Fairy tales
have transfixed readers for thousands of years, and for many reasons; one of
the most compelling is the promise of a magical home. How many architects,
young and old, have been inspired by a hero or heroine who must imagine new
realms and new spaces — new ways of being in this strange world?
In three
installments this week, we continue a series of architectural fairy tales we
began two winters ago. Participating firms — Rice+Lipka Architects, studio
SUMO, and Bernheimer Architecture — have produced works exploring the intimate
relationship between the domestic structures of fairy tales and the imaginative
realm of architecture.
Houses in
fairy tales are never just houses; they always contain secrets and dreams. This
project presents a new path of inquiry, a new line of flight into architecture
as a fantastic, literary realm of becoming. We welcome you to these fairy-tale
places.
The Library
of Babel
“The
Library of Babel” is a terrifying and beautiful story by prophetic Argentine
author Jorge Luis Borges, written when he was employed shelving books in the
city library.
First
published in a shorter version as “The Total Library,” this dense, nine-page
story concerns a library that houses all of the books ever written and yet to
be written. The Library is arranged non-hierarchically; all of the volumes —
from the most rudimentary to the most inscrutable — are equally important in
this infinite space. Its rooms are hexagons. Its staircases are broken.
The
Library’s many visitors — elated, dogmatic and anguished types are all
represented — strangle one another in the corridors. They fall down air shafts
and perish. They weep, or go mad. Desperate characters hide in the bathrooms,
“rattling metal disks inside dice cups,” hoping to mind-read the call number
for a missing canonical text. Others, overcome with “hygienic, ascetic rage,”
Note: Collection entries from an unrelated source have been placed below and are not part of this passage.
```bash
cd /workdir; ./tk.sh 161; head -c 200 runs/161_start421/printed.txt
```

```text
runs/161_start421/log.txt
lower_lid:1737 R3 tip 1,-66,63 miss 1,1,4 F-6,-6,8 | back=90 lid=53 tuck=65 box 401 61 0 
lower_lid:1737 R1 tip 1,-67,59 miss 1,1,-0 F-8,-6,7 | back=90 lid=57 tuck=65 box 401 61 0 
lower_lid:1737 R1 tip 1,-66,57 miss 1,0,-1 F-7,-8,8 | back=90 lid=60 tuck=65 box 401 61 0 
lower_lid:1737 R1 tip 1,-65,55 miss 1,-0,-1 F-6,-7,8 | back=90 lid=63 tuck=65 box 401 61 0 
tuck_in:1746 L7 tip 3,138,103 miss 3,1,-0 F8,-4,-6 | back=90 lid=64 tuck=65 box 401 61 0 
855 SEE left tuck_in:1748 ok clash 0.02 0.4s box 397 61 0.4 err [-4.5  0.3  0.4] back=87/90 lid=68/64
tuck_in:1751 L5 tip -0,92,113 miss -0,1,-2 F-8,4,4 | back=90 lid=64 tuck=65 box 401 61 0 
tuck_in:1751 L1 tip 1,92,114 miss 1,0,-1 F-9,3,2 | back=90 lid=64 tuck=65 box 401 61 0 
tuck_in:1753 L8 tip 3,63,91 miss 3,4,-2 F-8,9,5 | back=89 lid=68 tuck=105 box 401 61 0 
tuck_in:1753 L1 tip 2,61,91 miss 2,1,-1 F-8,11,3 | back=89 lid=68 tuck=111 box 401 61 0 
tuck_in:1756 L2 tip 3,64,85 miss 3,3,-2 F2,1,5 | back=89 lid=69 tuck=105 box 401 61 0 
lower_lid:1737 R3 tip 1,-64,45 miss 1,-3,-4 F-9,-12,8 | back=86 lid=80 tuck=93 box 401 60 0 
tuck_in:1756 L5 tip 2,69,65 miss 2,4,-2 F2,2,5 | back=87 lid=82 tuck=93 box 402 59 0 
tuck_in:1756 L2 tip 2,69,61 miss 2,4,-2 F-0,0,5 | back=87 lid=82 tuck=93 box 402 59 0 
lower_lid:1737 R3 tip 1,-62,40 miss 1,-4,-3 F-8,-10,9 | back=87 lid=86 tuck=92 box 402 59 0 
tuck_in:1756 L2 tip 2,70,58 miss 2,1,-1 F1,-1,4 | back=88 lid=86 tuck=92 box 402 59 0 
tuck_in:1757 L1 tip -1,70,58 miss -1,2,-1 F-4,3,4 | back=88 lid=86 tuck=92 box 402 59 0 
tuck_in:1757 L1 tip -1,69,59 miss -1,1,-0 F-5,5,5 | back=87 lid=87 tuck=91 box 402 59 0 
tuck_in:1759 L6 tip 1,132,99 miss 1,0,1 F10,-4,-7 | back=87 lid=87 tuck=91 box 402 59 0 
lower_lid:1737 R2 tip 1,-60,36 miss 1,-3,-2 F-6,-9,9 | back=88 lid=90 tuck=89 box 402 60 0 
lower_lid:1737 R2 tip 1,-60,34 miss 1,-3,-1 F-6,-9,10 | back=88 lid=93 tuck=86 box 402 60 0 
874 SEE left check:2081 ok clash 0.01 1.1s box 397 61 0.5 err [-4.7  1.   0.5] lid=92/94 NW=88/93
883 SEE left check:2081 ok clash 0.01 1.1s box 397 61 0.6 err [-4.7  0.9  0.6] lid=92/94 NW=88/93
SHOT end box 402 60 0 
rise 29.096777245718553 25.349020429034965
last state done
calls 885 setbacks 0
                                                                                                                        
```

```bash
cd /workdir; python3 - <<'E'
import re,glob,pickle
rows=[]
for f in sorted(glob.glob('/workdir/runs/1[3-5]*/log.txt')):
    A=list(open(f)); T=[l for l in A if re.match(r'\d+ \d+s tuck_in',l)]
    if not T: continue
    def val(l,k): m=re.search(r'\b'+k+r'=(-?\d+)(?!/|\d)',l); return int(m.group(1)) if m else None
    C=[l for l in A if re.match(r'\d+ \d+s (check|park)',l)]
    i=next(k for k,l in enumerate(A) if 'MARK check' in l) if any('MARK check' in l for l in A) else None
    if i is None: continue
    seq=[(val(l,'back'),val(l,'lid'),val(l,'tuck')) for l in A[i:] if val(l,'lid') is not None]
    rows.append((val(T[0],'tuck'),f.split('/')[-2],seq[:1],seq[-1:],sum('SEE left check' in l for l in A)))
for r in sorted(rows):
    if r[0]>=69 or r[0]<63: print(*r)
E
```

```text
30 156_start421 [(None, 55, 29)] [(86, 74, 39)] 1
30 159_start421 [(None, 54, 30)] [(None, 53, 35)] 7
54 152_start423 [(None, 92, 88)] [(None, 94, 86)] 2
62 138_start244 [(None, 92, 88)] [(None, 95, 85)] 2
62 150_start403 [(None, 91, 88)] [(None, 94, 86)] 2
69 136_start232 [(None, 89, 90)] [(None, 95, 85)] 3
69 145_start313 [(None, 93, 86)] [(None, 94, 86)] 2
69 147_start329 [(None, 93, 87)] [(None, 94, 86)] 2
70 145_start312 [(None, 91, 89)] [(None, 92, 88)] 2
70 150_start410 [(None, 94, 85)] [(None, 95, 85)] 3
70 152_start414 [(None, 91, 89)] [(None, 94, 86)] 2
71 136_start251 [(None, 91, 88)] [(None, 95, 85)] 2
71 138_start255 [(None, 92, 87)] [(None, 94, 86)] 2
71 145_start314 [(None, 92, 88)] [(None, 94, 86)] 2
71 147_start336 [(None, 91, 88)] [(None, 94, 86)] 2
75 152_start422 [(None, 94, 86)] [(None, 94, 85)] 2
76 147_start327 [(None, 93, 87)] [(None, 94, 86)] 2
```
stand before entire walls of books, denouncing the volumes, raising their
fists.
The Library
is described exquisitely, with mathematical detail. For readers who have
trouble with the math in Alice’s Adventures in Wonderland, this fairy tale also
offers a sensation of dread. The Library does not represent completely
incomplete beauty and madness: it is completely incomplete beauty and madness.
And Borges’s language is everyday — the story is a municipal prayer. To say the
world is an infinite library and we are mad pilgrims destined for beauty and
failure is not to say an occult thing, but a real thing. Fairy tales are real; the
Library of Babel is real. It’s a real story, that is.
I was so
delighted when you agreed this tale was a great fit — it seemed to resonate
with what I’d seen in your firm’s work. What was it that drew you to the story?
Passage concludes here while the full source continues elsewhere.